Des migrants campent à l'extérieur du centre de Las Raices, à Ténérife, pour protester contre leurs conditions de vie. Crédit : Twitter / Txema Santana
Des migrants campent à l'extérieur du centre de Las Raices, à Ténérife, pour protester contre leurs conditions de vie. Crédit : Twitter / Txema Santana

Pénuries, manque de soins : dans l'archipel des Canaries, des centaines de migrants protestent contre leurs conditions d'hébergement dans des centres, notamment à Las Raices sur l'île de Ténérife. Terrifiés à l'idée d'être expulsés du pays une fois placés dans ces centres, beaucoup ont par ailleurs quitté les lieux.

"À l'intérieur, il y a trop de monde, on dirait une prison. Les policiers sont très agressifs envers nous, il fait froid et la nourriture est mauvaise." Dans les colonnes du journal espagnol El Pais, Essam, un Marocain de 28 ans, est catégorique : la vie dans le centre de Las Raices sur l'île de Tenerife, aux Canaries, est impossible. 

"Les conditions d'hygiène ne sont pas réunies à Las Raices et la nourriture se limite à des sandwichs", étaye pour sa part Mamé Cheikh, président de la Fédération des associations africaines des îles Canaries. 

Géré par l'ONG Accem, ce camp d'hébergement installé dans une ancienne caserne est dédié aux migrants arrivés depuis les côtes africaines au prix d'une périlleuse traversée. D'une capacité de 1 200 places, il fait partie des six centres récemment réquisitionnés pour faire face aux arrivées massives de migrants sur l'archipel espagnol, dont le plus important, Las Cantaras, vient d'ouvrir ses portes pour 1 600 personnes à Ténérife.

Las Raices concentre les polémiques.

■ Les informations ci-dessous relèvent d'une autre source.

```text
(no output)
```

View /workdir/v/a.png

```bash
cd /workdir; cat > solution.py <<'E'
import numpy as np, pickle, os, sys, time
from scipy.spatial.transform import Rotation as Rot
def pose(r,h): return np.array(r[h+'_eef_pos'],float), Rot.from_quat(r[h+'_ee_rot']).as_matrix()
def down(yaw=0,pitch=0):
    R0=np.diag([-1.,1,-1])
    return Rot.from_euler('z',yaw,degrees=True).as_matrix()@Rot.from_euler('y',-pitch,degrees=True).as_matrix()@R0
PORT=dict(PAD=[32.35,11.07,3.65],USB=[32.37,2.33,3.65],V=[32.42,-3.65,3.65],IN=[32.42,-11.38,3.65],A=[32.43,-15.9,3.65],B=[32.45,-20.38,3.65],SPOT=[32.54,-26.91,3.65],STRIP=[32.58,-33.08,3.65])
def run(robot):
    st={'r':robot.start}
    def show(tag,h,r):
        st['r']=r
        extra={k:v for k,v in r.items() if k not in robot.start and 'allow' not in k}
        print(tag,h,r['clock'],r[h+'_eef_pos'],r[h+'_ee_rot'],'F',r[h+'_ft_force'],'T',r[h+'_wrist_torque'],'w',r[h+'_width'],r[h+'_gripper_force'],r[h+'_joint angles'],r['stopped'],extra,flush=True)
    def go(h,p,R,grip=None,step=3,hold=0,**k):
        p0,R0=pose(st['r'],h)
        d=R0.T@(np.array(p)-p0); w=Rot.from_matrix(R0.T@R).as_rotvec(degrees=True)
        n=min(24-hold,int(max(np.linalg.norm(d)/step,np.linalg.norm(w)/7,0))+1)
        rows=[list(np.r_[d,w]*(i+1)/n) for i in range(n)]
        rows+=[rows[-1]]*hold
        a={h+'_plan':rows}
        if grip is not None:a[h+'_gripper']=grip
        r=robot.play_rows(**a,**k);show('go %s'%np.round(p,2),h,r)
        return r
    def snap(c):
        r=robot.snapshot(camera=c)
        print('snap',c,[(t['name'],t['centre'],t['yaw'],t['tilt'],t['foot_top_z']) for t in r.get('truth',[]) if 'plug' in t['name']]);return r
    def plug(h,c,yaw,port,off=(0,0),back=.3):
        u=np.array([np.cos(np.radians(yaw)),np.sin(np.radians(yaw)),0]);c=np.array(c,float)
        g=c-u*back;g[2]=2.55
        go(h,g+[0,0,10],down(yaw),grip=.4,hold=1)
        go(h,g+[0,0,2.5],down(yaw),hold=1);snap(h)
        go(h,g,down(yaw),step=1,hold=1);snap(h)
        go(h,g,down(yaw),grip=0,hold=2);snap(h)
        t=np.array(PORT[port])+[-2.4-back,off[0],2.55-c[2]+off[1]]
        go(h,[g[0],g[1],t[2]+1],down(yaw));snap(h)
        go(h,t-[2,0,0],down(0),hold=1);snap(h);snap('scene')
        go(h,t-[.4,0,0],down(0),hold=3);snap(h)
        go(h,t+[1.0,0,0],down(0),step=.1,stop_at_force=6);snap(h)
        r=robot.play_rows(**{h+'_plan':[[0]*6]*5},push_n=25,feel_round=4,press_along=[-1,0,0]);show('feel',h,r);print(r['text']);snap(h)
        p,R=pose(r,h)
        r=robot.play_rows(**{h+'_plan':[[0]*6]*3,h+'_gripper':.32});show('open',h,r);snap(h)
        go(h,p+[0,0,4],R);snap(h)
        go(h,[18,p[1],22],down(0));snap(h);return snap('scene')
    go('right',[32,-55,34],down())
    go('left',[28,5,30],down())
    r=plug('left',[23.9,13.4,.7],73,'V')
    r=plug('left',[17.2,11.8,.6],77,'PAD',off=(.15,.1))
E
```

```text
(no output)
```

Selon des témoignages, les pénuries et les bagarres entre migrants y seraient fréquentes.

"Besoins de base"

"Quand ils ont ouvert début février, ces lieux n'étaient pas complètement aménagés et il faisait très froid à l'intérieur", commente Carmen, bénévole au sein de l'association Somos Red, précisant que, contrairement à l'image cliché des îles Canaries baignées de chaleur, les températures sont très basses l'hiver sur cet archipel.

"Ces derniers temps, les migrants ont demandé plus de nourriture et des produits médicaux : de l'Ibuprofène, du paracétamol, des masques de protection", précise Carmen. "Certains ont aussi demandé des infusions pour calmer leurs angoisses, mais l'organisation en charge de Las Raices n'a pas été en mesure de leur procurer ce dont ils avaient besoin. Je trouve cela très choquant car leurs demandes concernaient des besoins de base."

En guise de protestation, des centaines de personnes ont quitté les lieux ces dernières semaines. Ils campent depuis à l'extérieur, sous des tentes recouvertes de bâches.

Las Raices, une antichambre avant expulsion ?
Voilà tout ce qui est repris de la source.